On June 16 of this year, the National Movement against ZEDE and for National Sovereignty was constituted, being another of the articulations from popular organizations and movements, in this case, to fight against the Special Economic Development Zones (ZEDE). The ZEDE model was created by the JOH government to attract investment and generate employment, and consists of allowing private companies, often foreign, to have a free hand to manage labor and land. This model of private cities or zones freed from state regulations is, as Ríos points out, “the neoliberal model for investing the fictitious capital of drug trafficking and corruption and having labor under practically slave-like conditions, without any kind of rights.”

This project condenses the competing forces in the political chessboard of Honduras. On the one hand, the National Party allied to the oligarchy and transnational capital groups and, on the other hand, a group of social and popular organizations that have been resisting the implementation of this model. Of the presidential candidates with the possibility of winning, only the pro-government Nasry Asfura has positioned himself in favor, while Xiomara Castro of LIBRE and Yani Rosenthal of the Liberal Party have positioned themselves against.

There are 14 candidates for the presidency. But the polls indicate that the dispute will be between Nasry Asfura and Xiomara Castro, further behind is Yani Rosenthal. In the last few days the political map has shifted because another of the candidates, and well positioned in the polls, Salvador Nasralla, withdrew his candidacy and entered into an alliance with Xiomara Castro. This leaves the LIBRE leader well positioned to put an end to 12 years of neoliberal and oligarchic government.
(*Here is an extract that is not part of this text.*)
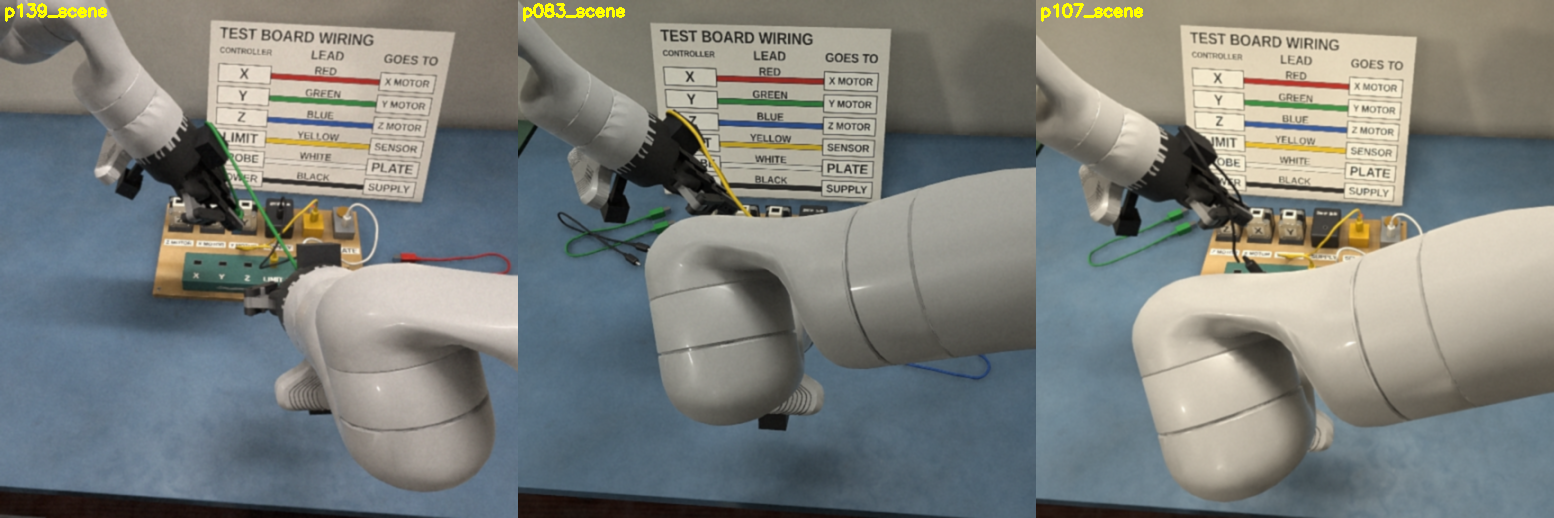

The threat of fraud and electoral irregularities which characterize previous elections set off alarms about the outcome of the results. In this respect, Ríos pointed out: “our problem is not to win against the right wing, but to win against fraud.” “The electoral reform approved in May of this year means that the National Party can no longer adulterate the electoral rolls, that there is a new national registry of persons and that we have a presence in the National Electoral Council,” he indicated.
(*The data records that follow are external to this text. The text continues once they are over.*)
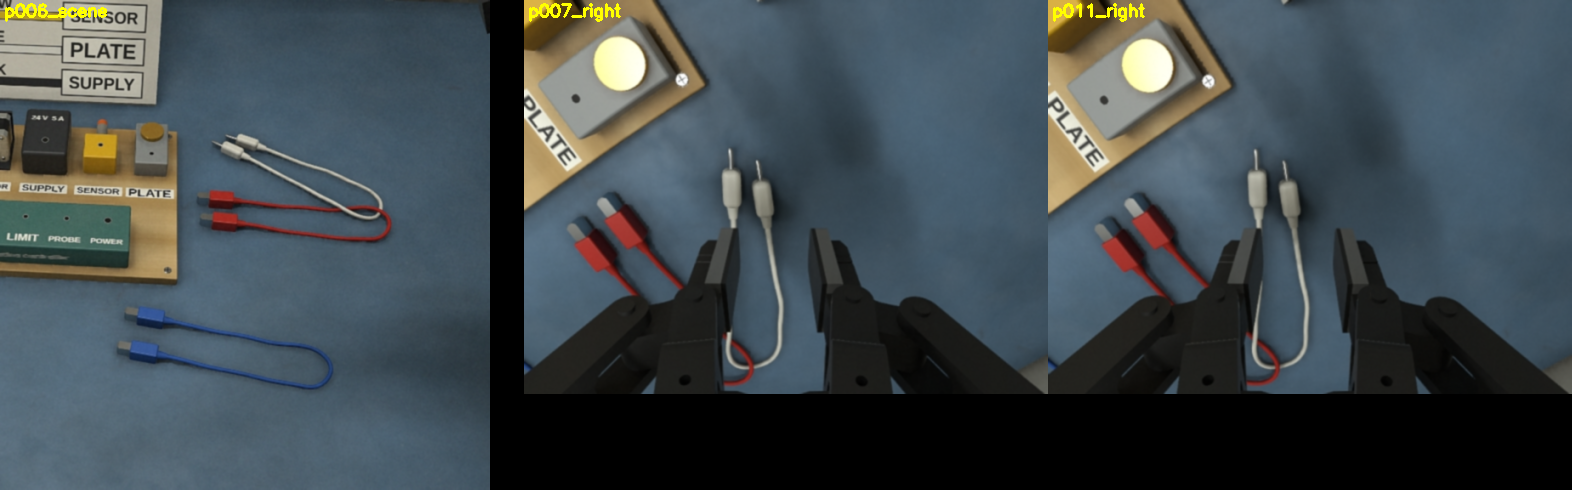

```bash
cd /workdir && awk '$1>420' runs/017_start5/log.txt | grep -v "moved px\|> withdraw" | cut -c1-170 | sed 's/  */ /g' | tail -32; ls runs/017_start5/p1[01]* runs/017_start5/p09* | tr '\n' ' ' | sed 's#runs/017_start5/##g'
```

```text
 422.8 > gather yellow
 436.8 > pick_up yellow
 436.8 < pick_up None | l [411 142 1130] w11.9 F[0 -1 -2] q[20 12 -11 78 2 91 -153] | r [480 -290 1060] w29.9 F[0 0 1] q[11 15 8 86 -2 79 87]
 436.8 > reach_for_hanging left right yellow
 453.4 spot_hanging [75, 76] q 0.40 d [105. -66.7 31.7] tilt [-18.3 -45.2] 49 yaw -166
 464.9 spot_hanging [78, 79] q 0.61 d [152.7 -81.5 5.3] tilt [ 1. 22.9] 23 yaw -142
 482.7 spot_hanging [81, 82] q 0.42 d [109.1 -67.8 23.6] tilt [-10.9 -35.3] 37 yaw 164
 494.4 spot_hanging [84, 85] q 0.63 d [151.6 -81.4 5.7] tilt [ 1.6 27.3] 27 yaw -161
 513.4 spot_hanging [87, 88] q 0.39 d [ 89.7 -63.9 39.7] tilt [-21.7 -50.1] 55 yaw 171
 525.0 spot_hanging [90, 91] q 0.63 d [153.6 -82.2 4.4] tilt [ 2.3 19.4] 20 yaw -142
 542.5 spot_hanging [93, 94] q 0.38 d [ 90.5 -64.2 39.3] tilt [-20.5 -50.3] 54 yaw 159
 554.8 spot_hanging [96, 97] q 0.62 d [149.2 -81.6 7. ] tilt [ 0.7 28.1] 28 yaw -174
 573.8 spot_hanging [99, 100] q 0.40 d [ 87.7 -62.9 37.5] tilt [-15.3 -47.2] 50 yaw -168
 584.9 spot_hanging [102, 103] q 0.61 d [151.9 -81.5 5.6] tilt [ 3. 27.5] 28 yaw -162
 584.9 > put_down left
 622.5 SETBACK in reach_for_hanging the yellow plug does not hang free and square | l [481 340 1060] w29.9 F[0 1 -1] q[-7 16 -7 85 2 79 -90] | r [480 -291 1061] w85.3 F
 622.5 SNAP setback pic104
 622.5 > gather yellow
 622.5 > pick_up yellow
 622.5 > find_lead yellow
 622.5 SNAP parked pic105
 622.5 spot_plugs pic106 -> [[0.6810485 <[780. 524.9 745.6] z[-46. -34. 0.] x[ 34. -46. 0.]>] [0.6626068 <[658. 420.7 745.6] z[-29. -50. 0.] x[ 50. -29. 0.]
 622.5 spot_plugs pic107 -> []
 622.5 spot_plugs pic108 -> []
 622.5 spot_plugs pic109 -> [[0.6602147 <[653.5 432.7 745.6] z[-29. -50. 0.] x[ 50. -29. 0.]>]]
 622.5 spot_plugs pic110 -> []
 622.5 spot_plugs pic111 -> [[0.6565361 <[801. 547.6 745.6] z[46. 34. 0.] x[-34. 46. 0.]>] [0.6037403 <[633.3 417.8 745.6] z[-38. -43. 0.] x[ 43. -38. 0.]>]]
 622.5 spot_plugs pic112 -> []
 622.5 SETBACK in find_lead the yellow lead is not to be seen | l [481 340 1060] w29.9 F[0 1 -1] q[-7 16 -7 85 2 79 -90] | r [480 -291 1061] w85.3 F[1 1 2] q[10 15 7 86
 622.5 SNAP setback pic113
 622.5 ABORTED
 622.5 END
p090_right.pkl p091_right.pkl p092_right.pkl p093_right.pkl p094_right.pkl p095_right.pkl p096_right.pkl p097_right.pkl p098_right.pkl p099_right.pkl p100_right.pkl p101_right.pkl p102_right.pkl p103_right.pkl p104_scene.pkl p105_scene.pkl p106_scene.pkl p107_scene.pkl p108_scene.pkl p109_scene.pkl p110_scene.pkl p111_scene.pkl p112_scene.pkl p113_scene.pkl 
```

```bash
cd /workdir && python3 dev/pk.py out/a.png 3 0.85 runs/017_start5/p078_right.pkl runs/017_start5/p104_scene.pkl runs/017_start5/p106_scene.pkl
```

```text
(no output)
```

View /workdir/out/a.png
In case Xiomara Castro is victorious on November 28 and the process of change truncated with the coup against Zelaya is returned to the path of change, Ríos affirms “we will return to the platforms and spaces of Latin American and Caribbean integration together with the progressive and leftist governments of the continent, in addition, we will prioritize the geopolitical relationship with China.”

Among the first measures of a LIBRE government would be the elimination of the ZEDE, as well as rescuing national companies that were privatized as is the case of the State Energy Company, eliminating the hourly employment law, and restoring labor rights that were taken away and advancing against corruption through an audit of the State. “It is fundamental to change the oligarchic character of the Honduran State towards a popular State,” stated Ríos.

The region of Central America is marred by multiple crises but social and popular organizations have continued to resist the predatory effect of neoliberalism. The elections in Honduras are central both because of its geostrategic and political location, as well as because of the wounds that were opened in 2009 and the winds of change that may come from there.

Mauricio Ferolla is a member of the Latin America and the Caribbean Observatory led by the Tricontinental Institute for Social Research.